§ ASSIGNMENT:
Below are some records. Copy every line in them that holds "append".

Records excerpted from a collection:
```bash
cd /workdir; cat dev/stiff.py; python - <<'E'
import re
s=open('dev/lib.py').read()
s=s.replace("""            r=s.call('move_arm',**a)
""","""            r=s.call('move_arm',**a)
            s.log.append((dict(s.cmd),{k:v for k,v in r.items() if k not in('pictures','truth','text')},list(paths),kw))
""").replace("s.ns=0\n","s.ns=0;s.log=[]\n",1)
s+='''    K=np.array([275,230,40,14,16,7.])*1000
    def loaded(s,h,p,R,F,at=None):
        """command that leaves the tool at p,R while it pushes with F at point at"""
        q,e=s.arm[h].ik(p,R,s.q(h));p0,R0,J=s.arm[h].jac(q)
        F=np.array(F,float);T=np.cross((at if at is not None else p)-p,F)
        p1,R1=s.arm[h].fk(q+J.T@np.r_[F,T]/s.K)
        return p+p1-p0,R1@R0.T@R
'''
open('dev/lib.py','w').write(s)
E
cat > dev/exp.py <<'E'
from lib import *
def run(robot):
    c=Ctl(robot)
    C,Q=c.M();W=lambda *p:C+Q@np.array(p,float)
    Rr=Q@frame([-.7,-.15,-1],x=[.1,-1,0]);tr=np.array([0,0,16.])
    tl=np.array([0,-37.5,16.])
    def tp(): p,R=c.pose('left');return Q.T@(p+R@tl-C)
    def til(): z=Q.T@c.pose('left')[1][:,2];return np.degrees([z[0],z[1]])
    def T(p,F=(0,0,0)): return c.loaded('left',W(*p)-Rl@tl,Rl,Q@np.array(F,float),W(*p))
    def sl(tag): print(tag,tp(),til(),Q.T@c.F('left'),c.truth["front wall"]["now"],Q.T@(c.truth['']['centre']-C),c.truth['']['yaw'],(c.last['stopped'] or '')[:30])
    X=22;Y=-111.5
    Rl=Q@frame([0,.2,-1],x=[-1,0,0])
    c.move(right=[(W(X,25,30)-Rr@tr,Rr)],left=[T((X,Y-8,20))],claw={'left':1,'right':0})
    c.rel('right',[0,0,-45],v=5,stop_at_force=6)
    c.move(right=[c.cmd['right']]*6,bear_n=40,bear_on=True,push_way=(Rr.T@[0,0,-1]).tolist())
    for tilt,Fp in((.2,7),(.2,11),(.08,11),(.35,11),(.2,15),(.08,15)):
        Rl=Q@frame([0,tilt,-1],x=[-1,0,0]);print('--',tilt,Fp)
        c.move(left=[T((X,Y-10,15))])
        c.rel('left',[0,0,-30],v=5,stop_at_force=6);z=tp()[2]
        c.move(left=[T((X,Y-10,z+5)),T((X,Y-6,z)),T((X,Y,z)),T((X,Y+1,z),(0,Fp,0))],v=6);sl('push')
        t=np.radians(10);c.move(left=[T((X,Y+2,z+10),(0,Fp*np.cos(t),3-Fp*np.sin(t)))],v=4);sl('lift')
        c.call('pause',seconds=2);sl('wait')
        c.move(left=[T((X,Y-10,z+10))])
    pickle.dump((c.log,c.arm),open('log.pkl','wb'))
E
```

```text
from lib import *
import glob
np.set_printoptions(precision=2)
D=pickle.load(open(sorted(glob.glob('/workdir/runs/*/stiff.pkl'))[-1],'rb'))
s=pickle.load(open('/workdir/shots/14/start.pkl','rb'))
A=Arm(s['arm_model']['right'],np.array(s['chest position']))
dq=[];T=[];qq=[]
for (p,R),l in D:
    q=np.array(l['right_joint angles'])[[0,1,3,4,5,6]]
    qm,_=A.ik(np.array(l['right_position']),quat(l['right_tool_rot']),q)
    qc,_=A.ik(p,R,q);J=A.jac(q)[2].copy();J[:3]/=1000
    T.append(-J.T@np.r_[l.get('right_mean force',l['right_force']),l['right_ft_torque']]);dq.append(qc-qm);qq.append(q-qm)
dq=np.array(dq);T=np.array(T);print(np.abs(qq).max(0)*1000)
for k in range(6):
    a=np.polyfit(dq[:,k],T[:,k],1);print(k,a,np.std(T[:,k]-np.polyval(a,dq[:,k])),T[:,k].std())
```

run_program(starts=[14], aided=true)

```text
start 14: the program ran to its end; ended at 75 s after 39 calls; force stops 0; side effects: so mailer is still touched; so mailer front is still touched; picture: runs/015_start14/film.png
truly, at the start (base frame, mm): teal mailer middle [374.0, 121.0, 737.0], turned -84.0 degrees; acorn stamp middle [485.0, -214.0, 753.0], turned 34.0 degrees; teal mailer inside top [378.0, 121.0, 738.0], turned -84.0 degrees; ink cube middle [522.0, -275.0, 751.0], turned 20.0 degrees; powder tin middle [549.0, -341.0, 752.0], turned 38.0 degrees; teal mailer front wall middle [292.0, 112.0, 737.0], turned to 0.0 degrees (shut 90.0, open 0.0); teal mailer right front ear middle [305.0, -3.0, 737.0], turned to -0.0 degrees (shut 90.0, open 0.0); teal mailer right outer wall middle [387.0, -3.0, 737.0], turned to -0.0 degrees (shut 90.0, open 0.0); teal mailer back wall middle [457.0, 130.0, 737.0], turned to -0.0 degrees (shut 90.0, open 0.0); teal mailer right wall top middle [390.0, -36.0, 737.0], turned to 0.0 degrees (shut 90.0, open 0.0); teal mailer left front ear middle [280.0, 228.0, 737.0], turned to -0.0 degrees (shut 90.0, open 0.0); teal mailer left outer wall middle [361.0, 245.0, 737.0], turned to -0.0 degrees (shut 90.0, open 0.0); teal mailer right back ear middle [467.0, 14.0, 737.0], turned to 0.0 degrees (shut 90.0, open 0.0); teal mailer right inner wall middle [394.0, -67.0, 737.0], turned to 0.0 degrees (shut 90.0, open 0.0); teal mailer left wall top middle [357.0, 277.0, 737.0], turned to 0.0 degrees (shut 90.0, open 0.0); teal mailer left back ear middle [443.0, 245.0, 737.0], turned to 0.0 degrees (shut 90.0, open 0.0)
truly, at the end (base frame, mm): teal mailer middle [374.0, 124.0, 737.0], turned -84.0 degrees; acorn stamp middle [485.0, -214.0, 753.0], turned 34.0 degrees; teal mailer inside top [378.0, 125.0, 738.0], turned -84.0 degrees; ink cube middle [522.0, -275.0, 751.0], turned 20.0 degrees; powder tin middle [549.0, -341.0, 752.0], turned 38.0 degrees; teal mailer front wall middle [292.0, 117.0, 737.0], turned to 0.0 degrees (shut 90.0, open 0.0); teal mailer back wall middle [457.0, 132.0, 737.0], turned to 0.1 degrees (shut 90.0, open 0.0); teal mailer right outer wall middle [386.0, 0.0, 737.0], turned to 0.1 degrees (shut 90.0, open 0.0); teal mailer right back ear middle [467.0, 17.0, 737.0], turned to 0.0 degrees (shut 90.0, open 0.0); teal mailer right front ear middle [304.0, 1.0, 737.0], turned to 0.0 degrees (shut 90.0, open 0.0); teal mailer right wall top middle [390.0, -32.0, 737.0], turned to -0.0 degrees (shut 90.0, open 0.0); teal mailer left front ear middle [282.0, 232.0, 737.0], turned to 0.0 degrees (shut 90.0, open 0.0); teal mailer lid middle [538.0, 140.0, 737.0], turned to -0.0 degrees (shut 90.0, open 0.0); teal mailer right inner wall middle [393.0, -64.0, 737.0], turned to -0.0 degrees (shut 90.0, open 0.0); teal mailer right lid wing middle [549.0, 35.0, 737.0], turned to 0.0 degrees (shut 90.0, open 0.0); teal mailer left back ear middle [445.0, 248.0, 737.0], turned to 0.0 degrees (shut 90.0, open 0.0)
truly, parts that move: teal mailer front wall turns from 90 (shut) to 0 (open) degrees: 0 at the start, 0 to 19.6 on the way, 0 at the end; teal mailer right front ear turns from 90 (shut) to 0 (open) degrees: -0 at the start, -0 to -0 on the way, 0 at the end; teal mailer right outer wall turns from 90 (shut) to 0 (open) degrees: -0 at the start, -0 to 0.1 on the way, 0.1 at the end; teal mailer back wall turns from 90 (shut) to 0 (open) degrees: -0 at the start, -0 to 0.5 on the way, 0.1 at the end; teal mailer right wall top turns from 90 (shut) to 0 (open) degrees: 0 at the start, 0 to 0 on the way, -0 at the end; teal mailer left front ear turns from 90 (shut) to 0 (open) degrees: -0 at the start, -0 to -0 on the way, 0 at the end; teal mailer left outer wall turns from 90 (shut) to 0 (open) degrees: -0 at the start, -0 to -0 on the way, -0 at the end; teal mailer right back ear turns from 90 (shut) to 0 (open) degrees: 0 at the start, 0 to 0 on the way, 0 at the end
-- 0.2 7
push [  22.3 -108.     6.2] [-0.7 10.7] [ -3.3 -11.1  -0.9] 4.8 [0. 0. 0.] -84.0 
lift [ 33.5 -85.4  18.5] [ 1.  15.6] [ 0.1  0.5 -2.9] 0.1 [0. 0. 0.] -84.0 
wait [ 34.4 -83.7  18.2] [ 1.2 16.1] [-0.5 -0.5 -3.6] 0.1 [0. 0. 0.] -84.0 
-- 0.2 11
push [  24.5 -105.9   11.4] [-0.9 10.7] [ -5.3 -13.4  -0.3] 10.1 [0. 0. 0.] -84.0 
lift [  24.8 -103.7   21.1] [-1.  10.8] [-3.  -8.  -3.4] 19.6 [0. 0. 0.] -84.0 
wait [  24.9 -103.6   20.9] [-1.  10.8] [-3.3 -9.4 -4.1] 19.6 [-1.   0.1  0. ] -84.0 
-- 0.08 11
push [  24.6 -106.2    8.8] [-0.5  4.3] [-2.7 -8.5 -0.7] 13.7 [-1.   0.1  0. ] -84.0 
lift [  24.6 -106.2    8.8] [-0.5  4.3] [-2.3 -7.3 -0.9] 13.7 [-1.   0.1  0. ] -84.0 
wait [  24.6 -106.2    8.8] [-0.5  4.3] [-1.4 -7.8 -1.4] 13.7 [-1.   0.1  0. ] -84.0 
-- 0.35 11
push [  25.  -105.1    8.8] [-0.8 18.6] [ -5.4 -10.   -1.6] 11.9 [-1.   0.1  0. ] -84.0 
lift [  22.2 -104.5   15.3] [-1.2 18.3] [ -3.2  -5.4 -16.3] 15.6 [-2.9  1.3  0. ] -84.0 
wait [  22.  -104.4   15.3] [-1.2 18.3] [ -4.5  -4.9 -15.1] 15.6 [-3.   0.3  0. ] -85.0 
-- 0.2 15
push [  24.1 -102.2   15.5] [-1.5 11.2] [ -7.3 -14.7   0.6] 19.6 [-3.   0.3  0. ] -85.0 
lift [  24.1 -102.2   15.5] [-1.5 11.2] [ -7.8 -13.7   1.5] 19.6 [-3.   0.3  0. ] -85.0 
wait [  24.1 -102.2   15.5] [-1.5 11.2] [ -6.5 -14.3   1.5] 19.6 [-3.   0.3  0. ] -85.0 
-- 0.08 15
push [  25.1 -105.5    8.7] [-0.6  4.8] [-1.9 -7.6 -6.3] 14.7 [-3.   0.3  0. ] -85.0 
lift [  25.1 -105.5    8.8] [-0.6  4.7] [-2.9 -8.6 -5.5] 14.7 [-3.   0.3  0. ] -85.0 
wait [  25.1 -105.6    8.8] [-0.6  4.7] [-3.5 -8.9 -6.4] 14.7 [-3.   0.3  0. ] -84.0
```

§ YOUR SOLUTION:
            s.log.append((dict(s.cmd),{k:v for k,v in r.items() if k not in('pictures','truth','text')},list(paths),kw))
    T.append(-J.T@np.r_[l.get('right_mean force',l['right_force']),l['right_ft_torque']]);dq.append(qc-qm);qq.append(q-qm)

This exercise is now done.